Zoals wij reeds hebben gemeld, is het oude kerkje te Kootwijk dezer dagen weer door de Ned. Herv. Gemeente in gebruik genomen en sindsdien wordt de dienst om de andere zondag gehouden te Kootwijk en te Kootwijkerzand, de standplaats van ds. Kalshoven, die thans ook als voorganger te Kootwijk optreedt.

Mag deze regeling dus als een grote verbetering voor de leden der Ned. Herv. Kerk te Kootwijk worden beschouwd, toch is dit kleine kuddeke, bij de eerste predikatie op 11 dezer, toen de opkomst betrekkelijk groot genoemd kon worden, telde men 36 hoorders, nog verre van tevreden met die ene beurt, om de andere zondag, terwijl te Kootwijkerbroek niet weinig geklaagd wordt, dat daar nu voortaan slechts om de 14 dagen dienst is.

Zo ondervindt ds. Kalshoven, die zich bereid verklaard heeft gedurende een half jaar, zonder verhoging van salaris, ook te Kootwijk als voorganger op te treden, stellig op minder aangename wijze, hoe moeilijk het is zijn oude en nieuwe gemeentenaren tevreden te stellen, die in de eerste plaats toch wel eens mochten denken aan de grote opofferingen die hun herder zich getroost.

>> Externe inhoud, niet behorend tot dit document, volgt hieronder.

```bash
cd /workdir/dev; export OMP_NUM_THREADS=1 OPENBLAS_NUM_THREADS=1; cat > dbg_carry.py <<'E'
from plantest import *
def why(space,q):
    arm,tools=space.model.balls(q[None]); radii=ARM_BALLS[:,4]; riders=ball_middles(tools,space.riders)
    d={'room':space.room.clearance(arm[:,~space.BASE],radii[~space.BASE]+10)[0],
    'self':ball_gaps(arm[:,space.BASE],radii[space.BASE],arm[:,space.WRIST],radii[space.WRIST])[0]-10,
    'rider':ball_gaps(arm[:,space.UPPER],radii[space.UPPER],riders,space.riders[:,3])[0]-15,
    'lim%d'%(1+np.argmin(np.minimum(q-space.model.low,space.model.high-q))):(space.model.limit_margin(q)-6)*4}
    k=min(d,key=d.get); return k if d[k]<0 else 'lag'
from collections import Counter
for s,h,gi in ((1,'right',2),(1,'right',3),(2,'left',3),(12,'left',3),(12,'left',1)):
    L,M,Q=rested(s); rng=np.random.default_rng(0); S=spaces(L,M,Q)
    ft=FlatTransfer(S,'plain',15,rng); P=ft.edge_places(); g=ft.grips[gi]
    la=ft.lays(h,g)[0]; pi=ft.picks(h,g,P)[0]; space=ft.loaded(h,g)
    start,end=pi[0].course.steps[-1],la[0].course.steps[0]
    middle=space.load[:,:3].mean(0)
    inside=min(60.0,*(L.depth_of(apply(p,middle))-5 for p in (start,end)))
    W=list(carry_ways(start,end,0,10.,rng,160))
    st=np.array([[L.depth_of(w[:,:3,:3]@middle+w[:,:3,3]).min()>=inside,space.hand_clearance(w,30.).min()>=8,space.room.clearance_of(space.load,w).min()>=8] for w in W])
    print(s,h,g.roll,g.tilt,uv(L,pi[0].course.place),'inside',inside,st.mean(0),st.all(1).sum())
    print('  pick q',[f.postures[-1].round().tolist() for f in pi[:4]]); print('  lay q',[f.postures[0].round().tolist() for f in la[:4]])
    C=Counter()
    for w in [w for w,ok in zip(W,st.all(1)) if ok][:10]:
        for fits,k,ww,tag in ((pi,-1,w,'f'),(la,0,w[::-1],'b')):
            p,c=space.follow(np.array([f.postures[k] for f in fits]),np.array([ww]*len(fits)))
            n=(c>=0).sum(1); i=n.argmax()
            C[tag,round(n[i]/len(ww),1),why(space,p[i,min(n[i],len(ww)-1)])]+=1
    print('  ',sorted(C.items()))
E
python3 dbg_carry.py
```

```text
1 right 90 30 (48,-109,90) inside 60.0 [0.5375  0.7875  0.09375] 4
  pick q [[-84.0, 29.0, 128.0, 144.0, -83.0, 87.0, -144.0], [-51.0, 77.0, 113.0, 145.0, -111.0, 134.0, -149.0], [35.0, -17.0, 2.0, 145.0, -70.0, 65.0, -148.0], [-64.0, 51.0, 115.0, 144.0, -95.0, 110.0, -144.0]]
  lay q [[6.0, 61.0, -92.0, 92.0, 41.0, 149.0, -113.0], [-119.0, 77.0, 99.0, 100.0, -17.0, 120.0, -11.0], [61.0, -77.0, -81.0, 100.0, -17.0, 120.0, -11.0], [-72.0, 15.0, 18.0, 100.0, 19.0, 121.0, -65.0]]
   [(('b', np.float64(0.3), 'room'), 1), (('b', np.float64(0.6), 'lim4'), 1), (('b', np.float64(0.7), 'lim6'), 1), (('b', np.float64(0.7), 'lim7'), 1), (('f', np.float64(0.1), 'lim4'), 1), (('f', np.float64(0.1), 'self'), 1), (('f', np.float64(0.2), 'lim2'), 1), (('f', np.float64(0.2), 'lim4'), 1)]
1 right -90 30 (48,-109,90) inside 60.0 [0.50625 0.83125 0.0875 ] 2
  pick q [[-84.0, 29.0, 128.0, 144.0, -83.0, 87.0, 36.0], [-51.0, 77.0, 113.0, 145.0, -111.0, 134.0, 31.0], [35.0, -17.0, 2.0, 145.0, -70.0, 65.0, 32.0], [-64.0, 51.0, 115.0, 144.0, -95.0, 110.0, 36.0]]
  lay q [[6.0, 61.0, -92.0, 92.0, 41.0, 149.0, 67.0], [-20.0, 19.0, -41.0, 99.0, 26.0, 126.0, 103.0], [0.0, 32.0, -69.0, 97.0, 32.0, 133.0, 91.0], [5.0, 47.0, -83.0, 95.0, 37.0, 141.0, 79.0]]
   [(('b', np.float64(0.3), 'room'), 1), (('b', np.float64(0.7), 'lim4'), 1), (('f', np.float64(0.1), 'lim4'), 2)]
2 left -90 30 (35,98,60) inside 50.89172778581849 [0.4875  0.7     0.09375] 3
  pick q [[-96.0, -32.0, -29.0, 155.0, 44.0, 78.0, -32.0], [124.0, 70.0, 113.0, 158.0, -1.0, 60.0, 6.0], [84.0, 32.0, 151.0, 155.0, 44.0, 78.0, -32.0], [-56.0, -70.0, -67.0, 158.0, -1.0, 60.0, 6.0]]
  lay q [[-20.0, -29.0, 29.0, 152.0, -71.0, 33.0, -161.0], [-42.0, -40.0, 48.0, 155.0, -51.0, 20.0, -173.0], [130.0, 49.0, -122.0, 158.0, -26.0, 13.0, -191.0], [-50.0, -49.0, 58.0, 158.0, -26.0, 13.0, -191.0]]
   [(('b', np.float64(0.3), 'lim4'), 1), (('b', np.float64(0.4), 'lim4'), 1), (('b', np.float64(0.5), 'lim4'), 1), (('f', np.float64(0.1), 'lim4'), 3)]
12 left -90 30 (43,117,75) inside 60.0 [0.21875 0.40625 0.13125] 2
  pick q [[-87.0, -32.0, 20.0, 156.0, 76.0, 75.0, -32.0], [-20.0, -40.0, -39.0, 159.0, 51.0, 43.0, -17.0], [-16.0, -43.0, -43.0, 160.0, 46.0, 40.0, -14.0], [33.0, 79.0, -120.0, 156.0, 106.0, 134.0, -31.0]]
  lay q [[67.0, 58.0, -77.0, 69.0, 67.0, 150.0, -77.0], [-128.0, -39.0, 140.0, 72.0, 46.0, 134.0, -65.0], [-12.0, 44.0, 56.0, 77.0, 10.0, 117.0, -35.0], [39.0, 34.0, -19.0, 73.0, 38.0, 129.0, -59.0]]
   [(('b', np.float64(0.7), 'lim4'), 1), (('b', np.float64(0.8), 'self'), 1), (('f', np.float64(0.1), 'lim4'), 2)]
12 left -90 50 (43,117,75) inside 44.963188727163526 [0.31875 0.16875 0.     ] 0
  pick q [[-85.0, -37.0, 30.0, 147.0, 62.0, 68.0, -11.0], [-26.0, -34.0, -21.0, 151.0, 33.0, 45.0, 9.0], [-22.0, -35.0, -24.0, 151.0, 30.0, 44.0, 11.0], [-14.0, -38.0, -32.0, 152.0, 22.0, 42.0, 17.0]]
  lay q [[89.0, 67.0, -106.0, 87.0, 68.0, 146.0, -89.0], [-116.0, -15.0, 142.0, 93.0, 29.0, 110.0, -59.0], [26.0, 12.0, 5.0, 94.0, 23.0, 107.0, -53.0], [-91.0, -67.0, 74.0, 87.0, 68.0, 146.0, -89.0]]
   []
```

Bij enigszins goed weer toch maakt deze ijverige zielsherder de tocht tussen Kootwijkerbroek en Kootwijk per fiets en kan men hem, gevolgd door zijn zoontje, die in laatst genoemde gemeente als organist, en door zijn koster, die daar als voorlezer fungeert, de eindeloos lange weg zien afpeddelen.